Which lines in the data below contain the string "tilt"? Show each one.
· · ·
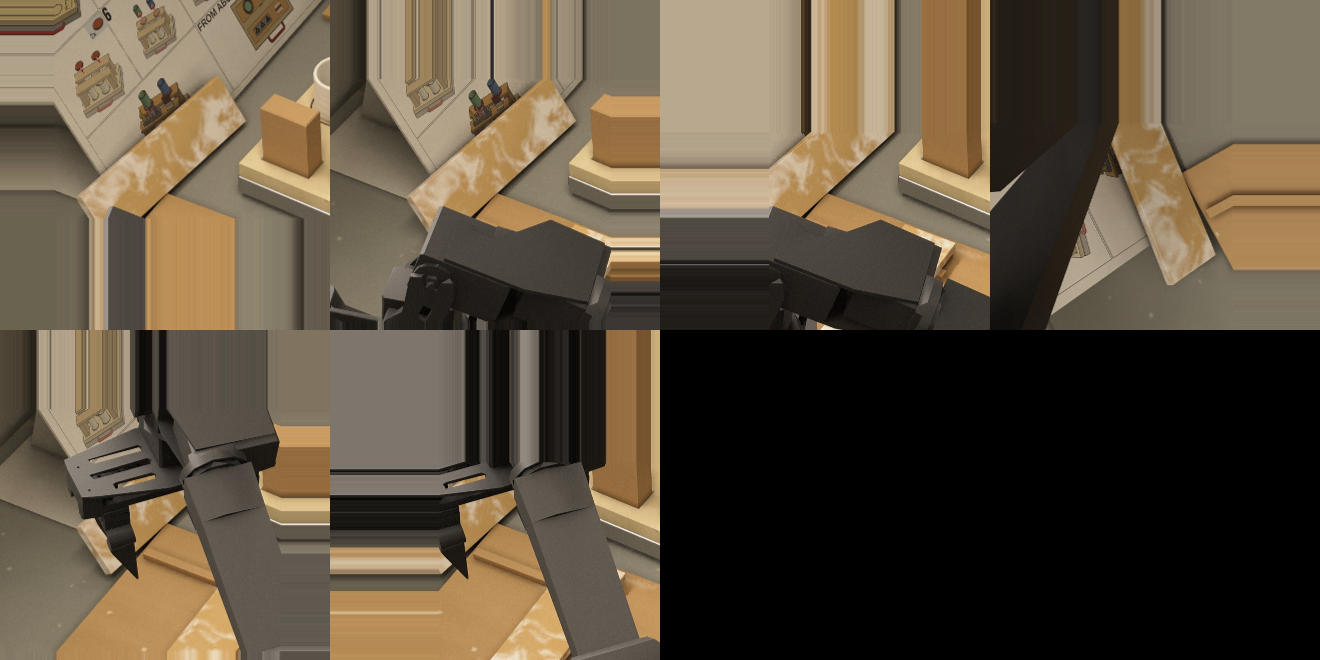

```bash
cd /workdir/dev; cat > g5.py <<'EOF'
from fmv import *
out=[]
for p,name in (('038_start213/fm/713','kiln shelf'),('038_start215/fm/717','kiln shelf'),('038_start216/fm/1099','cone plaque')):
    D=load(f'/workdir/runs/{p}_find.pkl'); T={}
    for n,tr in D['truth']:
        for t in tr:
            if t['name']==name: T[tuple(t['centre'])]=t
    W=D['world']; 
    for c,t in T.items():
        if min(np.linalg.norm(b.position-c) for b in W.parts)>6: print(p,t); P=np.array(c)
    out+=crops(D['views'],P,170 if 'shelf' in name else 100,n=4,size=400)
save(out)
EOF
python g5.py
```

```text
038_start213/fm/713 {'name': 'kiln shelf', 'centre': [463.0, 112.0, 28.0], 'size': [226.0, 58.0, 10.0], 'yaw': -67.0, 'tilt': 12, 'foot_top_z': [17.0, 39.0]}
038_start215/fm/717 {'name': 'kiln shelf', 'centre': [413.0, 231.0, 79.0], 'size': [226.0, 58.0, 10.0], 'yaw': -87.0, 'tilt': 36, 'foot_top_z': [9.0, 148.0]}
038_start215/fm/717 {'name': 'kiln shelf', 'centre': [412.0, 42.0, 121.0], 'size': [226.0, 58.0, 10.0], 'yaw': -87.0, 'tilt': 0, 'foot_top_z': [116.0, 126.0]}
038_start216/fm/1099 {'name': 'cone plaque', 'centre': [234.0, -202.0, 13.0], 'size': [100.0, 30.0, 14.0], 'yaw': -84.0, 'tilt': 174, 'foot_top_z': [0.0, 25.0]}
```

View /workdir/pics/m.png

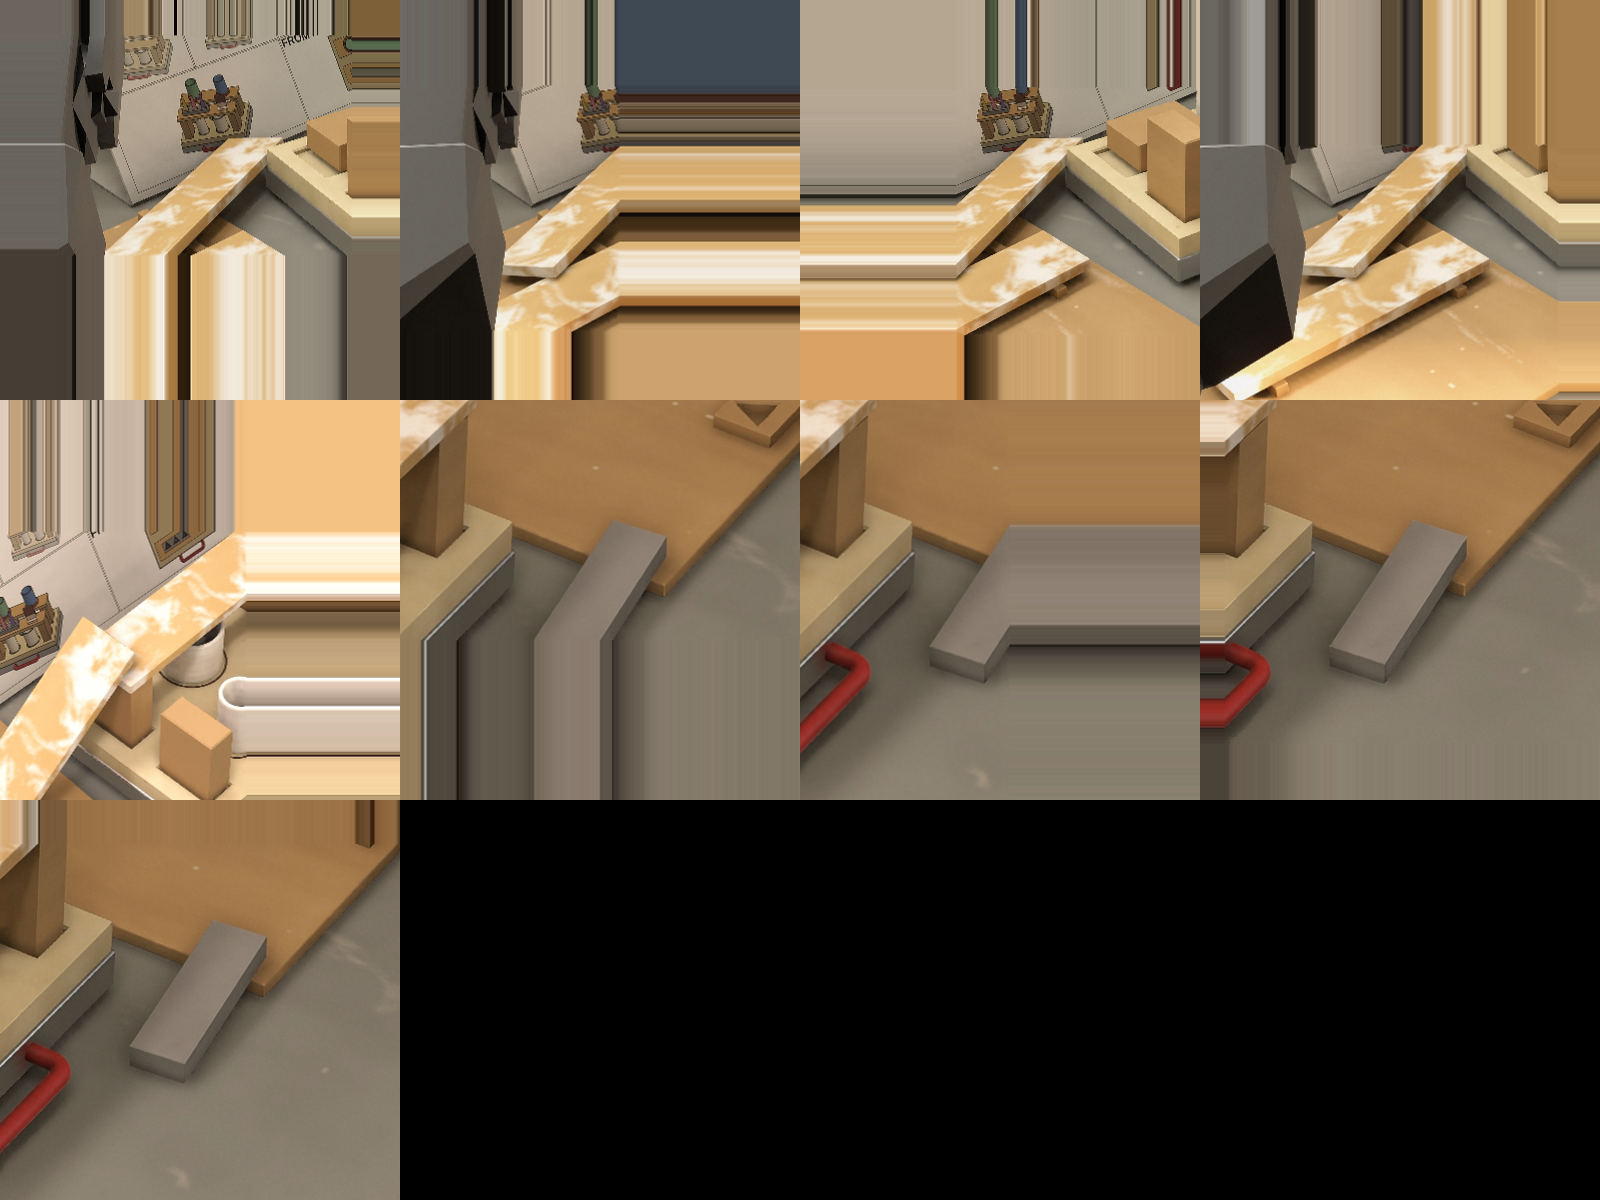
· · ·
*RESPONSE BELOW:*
038_start213/fm/713 {'name': 'kiln shelf', 'centre': [463.0, 112.0, 28.0], 'size': [226.0, 58.0, 10.0], 'yaw': -67.0, 'tilt': 12, 'foot_top_z': [17.0, 39.0]}
038_start215/fm/717 {'name': 'kiln shelf', 'centre': [413.0, 231.0, 79.0], 'size': [226.0, 58.0, 10.0], 'yaw': -87.0, 'tilt': 36, 'foot_top_z': [9.0, 148.0]}
038_start215/fm/717 {'name': 'kiln shelf', 'centre': [412.0, 42.0, 121.0], 'size': [226.0, 58.0, 10.0], 'yaw': -87.0, 'tilt': 0, 'foot_top_z': [116.0, 126.0]}
038_start216/fm/1099 {'name': 'cone plaque', 'centre': [234.0, -202.0, 13.0], 'size': [100.0, 30.0, 14.0], 'yaw': -84.0, 'tilt': 174, 'foot_top_z': [0.0, 25.0]}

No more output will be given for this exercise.